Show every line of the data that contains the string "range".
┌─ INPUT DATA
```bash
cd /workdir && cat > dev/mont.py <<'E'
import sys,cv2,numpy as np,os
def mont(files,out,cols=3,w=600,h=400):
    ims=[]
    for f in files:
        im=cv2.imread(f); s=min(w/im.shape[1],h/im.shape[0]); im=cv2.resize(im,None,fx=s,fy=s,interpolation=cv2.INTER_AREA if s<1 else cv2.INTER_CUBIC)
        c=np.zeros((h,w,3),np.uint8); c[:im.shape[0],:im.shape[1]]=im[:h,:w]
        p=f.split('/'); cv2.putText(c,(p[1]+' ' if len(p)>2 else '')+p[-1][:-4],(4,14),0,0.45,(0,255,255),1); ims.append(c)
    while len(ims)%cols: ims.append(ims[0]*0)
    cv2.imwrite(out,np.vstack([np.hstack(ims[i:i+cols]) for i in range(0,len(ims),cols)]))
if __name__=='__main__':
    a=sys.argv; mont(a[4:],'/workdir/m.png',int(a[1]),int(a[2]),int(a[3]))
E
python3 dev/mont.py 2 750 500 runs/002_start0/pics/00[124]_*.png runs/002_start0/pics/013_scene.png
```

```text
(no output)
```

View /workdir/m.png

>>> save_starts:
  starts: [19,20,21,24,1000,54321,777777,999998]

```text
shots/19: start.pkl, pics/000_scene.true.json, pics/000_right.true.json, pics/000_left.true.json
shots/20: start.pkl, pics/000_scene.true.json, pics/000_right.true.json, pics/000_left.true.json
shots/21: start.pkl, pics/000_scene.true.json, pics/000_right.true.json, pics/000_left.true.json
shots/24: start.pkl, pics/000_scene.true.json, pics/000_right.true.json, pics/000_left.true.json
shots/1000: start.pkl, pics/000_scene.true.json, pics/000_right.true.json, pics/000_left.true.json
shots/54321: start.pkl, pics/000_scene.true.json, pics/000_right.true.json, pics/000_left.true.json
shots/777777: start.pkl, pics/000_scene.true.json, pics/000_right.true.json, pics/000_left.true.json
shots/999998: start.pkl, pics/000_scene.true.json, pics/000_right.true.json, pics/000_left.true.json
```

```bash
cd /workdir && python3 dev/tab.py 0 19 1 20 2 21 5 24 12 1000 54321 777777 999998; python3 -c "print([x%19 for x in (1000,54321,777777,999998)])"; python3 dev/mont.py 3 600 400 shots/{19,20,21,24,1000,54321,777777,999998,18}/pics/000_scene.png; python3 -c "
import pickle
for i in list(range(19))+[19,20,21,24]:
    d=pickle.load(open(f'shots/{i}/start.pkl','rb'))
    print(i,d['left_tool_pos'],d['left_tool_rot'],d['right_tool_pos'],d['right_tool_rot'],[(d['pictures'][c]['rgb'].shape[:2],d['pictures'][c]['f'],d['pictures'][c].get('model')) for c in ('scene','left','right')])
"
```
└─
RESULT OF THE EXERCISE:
    cv2.imwrite(out,np.vstack([np.hstack(ims[i:i+cols]) for i in range(0,len(ims),cols)]))
for i in list(range(19))+[19,20,21,24]:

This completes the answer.